Il Continente subisce – ha elencato invece – i danni peggiori a causa del cambiamento climatico pur contribuendo solo per il 4 per cento alle emissioni globali di CO2, è vittima di un sistema finanziario globale obsoleto e ingiusto, è oppresso dai debiti, il che rende necessario un meccanismo che includa la sospensione dei pagamenti, termini di prestito più lunghi e tassi di interesse più bassi. Ma l’ingiustizia più grave, ha concluso, è non avere rappresentanza a livello globale a partire dal Consiglio di Sicurezza Onu dove l’Africa non ha un seggio permanente.

La vera ingiustizia

In realtà, nessun continente è rappresentato al Consiglio di Sicurezza e i prestiti ai governi africani sono già concessi a condizioni eccezionalmente favorevoli, molti vengono cancellati e rinegoziati. Lo spreco che ne viene fatto è all’origine dell’indebitamento insostenibile.
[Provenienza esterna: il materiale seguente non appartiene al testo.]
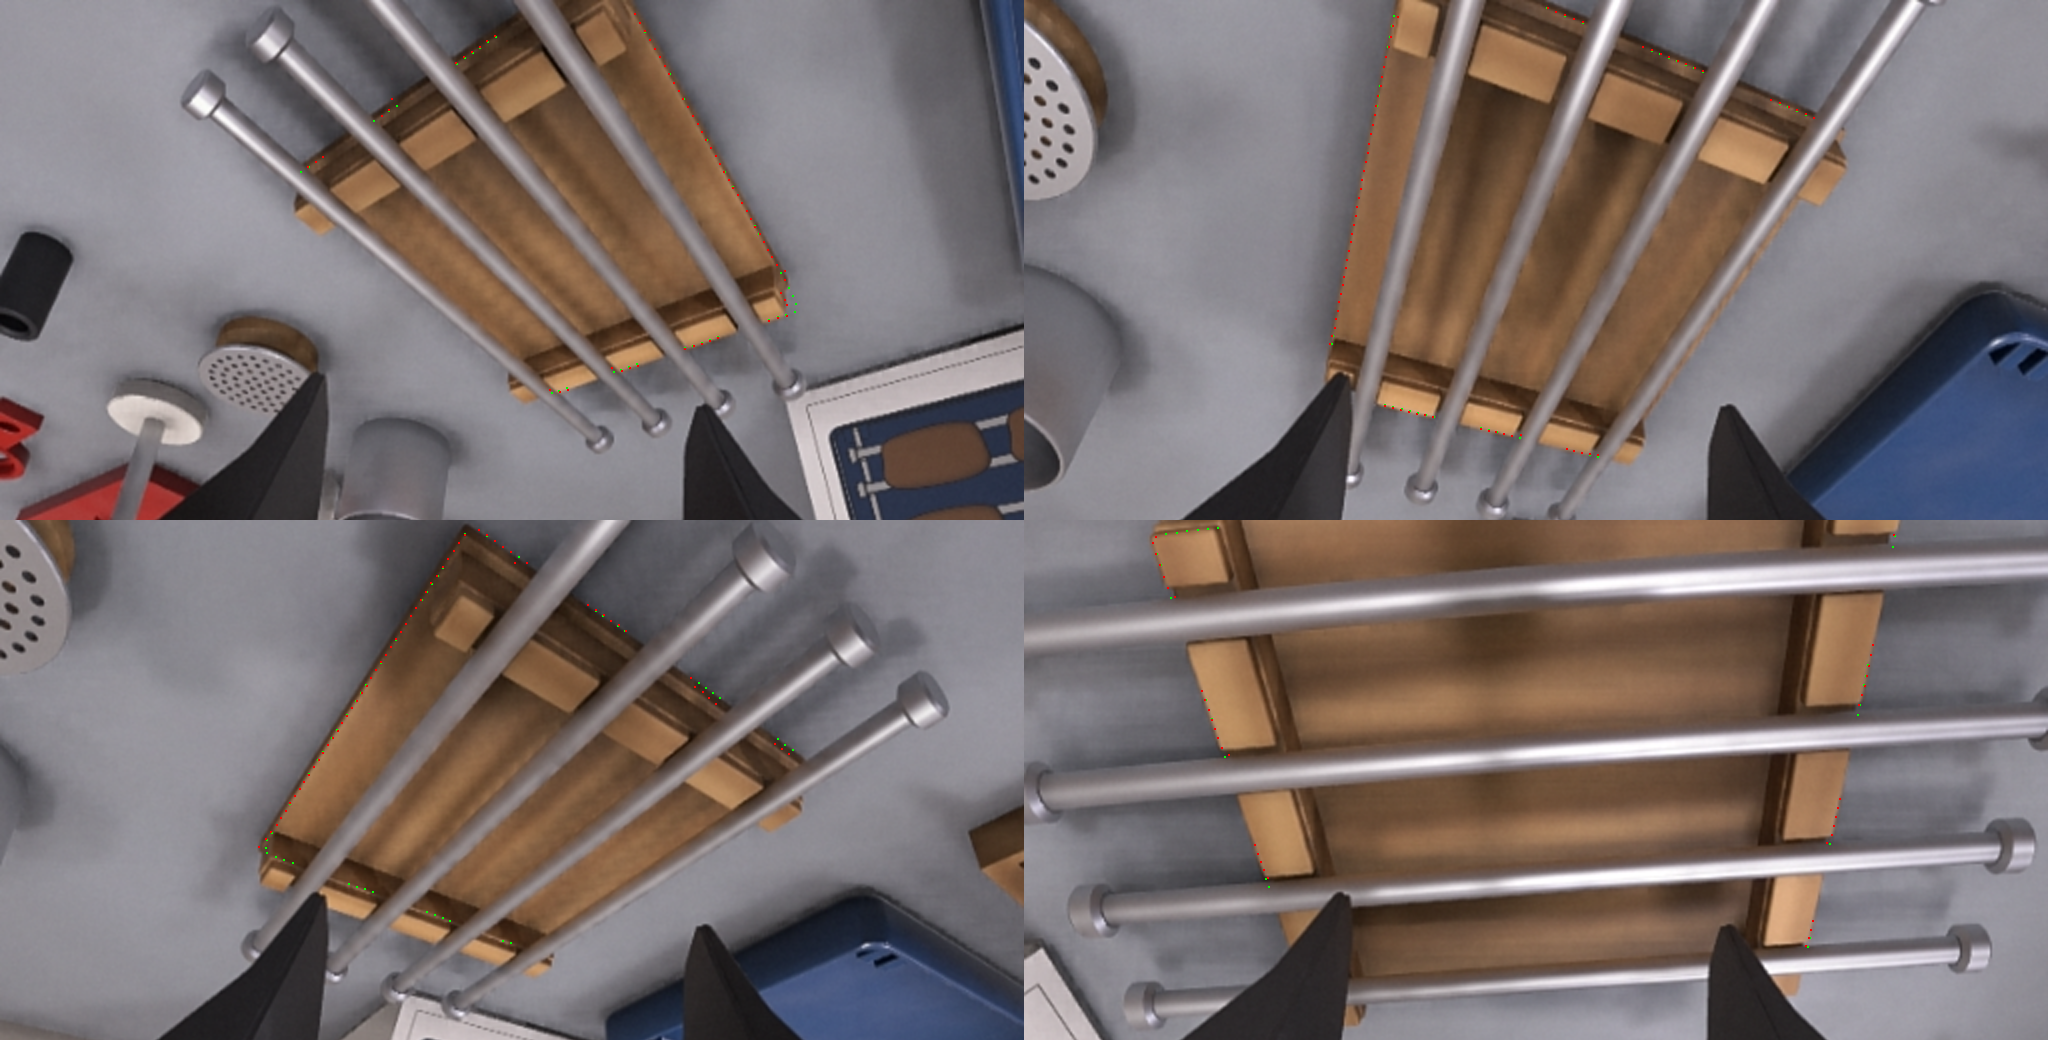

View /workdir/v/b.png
Assecondare, come quasi tutti continuano a fare, la rappresentazione degli africani come vittime di torti dubiti da secoli, afflitti da problemi causati da fattori esterni, ignorando le loro responsabilità, è l’ingiustizia primaria, perché li definisce come incapaci di decidere di sé e da sé, ed è l’ostacolo che impedisce di mettere a frutto il loro potenziale, le immense risorse naturali e umane di cui dispongono.

Gli assenti al vertice

Sudafrica, Nigeria e Uganda non hanno partecipato al vertice di Nairobi. Hanno spiegato perché nelle lettere inviate al governo kenyano per declinare l’invito e di cui è trapelato il contenuto. Il Sudafrica ha deciso di non presenziare per protesta contro alcuni partner europei leader mondiali di inquinamento, ma che vogliono imporre al Paese di smettere di usare il carbone e passare alle rinnovabili.

La Nigeria, primo produttore africano di petrolio, ha rifiutato perché non intendeva ricevere lezioni da chi inquina più di tutti. L’Uganda ha specificato di non voler partecipare a causa della presenza di John Kerry, rappresentante del più grande Paese inquinatore. Il presidente ugandese Yoweri Museveni ha scritto di non essere disposto ad ascoltare i suoi discorsi: “l’Africa – ha orgogliosamente asserito – non è schiava di nessuno e si riserva il diritto di condurre i propri affari come ritiene opportuno”.

Sudafrica, Nigeria, Uganda non rischiano niente a causa della loro assenza. Ci saranno finanziamenti, investimenti, contributi a titolo di dono, prestiti, carbon credit anche per loro.